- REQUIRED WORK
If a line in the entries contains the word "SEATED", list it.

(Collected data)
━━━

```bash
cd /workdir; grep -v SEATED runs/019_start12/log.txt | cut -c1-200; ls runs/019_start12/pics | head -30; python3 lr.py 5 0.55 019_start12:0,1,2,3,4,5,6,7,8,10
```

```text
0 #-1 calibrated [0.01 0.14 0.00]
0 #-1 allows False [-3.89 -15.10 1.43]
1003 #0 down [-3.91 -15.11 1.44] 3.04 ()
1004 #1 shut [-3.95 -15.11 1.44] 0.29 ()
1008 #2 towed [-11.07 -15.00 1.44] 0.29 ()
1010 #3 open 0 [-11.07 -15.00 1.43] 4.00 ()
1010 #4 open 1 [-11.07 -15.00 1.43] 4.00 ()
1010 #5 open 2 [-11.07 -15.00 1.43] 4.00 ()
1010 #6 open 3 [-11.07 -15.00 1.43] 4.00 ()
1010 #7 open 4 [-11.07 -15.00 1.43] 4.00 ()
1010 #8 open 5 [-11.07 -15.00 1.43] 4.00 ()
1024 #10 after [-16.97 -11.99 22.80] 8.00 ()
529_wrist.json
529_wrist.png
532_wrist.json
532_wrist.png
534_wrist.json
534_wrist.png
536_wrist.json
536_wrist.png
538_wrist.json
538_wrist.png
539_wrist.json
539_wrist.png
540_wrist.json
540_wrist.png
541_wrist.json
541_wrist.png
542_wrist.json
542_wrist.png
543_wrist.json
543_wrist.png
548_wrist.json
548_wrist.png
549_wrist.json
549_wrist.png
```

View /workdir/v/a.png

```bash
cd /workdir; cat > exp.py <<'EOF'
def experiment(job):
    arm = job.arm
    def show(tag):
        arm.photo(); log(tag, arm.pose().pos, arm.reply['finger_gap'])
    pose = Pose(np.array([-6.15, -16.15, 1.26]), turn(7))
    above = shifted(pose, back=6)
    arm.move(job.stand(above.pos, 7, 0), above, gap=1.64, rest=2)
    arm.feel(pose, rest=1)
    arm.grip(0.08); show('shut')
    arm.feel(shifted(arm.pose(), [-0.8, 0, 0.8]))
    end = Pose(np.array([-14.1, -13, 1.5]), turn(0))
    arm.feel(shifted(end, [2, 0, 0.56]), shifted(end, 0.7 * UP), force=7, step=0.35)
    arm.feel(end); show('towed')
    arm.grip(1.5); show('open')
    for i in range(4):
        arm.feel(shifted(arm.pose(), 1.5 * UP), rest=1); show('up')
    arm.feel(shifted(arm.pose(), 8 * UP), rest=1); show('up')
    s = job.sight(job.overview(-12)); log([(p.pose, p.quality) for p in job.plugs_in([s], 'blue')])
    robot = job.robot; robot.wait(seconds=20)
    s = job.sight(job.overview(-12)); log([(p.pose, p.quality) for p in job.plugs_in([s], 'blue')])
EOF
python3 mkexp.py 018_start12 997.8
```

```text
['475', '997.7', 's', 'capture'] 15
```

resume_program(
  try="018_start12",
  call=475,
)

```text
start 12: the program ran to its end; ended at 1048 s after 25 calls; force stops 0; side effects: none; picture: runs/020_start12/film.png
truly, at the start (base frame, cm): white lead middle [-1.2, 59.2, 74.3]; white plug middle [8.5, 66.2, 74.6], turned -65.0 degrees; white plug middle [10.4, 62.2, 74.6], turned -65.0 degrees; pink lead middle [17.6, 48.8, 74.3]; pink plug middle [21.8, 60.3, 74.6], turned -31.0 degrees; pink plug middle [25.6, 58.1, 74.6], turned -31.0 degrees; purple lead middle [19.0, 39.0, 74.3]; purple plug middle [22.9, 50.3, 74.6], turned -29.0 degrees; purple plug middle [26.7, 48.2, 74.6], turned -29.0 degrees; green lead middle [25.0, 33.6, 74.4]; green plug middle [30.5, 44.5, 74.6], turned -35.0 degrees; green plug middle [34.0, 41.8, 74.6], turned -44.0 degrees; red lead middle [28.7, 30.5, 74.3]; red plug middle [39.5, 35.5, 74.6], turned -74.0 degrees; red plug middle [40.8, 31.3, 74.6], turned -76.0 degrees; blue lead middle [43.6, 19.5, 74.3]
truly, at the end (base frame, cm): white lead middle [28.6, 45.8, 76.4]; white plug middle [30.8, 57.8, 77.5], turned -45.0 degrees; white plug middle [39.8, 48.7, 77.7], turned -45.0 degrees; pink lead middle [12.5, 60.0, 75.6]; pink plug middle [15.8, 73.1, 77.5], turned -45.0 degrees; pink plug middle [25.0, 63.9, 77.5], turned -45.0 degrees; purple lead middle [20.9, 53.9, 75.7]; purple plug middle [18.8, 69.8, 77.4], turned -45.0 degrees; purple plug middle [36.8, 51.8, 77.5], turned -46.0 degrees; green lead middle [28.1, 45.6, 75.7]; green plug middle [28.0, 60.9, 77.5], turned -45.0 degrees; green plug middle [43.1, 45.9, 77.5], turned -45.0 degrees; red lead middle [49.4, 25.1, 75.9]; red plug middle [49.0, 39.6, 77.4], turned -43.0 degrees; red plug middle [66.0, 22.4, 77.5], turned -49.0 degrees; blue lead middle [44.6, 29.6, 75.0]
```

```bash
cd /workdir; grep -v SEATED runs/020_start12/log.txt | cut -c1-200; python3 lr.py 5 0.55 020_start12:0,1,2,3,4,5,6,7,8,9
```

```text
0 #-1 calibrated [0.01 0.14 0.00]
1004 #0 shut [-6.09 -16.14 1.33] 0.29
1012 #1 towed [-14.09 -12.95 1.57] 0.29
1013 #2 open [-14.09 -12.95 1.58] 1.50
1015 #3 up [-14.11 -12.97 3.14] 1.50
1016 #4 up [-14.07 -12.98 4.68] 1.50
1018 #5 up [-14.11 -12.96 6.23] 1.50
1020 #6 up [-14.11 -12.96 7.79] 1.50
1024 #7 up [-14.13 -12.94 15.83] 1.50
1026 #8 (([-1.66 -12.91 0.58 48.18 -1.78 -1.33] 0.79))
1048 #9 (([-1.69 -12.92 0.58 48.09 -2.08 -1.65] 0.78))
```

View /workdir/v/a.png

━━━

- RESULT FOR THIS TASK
cd /workdir; grep -v SEATED runs/019_start12/log.txt | cut -c1-200; ls runs/019_start12/pics | head -30; python3 lr.py 5 0.55 019_start12:0,1,2,3,4,5,6,7,8,10
cd /workdir; grep -v SEATED runs/020_start12/log.txt | cut -c1-200; python3 lr.py 5 0.55 020_start12:0,1,2,3,4,5,6,7,8,9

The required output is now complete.